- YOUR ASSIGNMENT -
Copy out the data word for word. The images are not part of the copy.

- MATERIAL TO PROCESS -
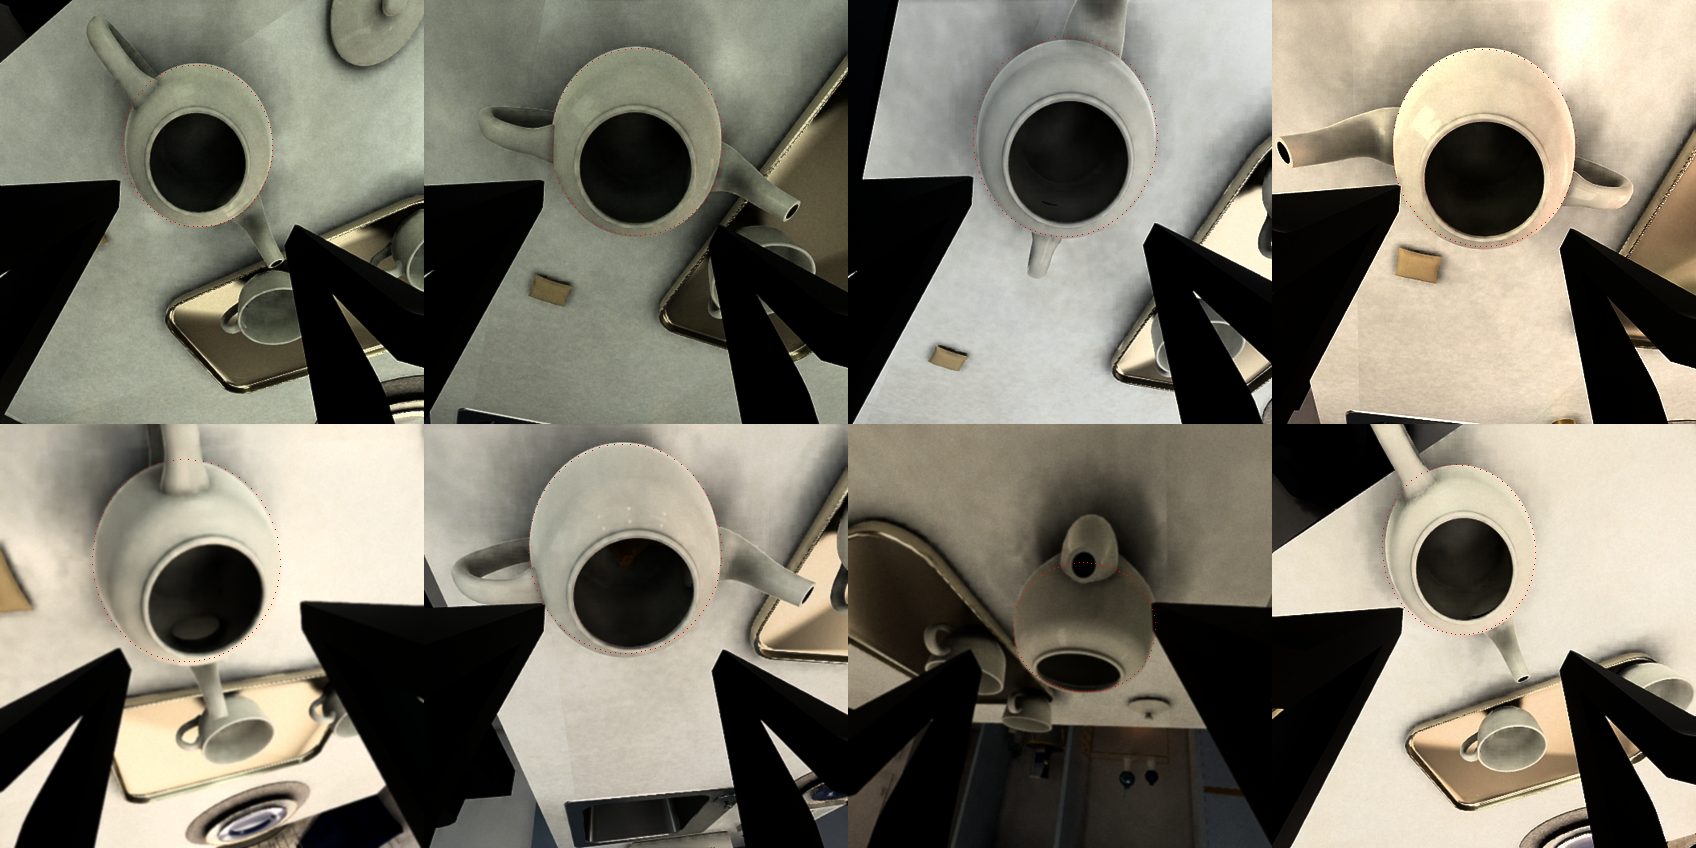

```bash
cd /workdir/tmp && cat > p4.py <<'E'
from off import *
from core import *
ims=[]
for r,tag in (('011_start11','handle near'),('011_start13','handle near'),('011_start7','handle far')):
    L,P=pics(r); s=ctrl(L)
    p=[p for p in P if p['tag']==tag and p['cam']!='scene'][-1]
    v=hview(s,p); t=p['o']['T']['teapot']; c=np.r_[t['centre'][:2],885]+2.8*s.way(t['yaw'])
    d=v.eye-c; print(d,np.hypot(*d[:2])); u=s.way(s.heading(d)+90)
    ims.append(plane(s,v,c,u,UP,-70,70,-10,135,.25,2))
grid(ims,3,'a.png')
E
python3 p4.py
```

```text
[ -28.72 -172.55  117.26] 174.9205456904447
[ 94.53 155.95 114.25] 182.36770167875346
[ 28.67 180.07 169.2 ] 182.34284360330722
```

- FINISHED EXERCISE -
```bash
cd /workdir/tmp && cat > p4.py <<'E'
from off import *
from core import *
ims=[]
for r,tag in (('011_start11','handle near'),('011_start13','handle near'),('011_start7','handle far')):
    L,P=pics(r); s=ctrl(L)
    p=[p for p in P if p['tag']==tag and p['cam']!='scene'][-1]
    v=hview(s,p); t=p['o']['T']['teapot']; c=np.r_[t['centre'][:2],885]+2.8*s.way(t['yaw'])
    d=v.eye-c; print(d,np.hypot(*d[:2])); u=s.way(s.heading(d)+90)
    ims.append(plane(s,v,c,u,UP,-70,70,-10,135,.25,2))
grid(ims,3,'a.png')
E
python3 p4.py
```

```text
[ -28.72 -172.55  117.26] 174.9205456904447
[ 94.53 155.95 114.25] 182.36770167875346
[ 28.67 180.07 169.2 ] 182.34284360330722
```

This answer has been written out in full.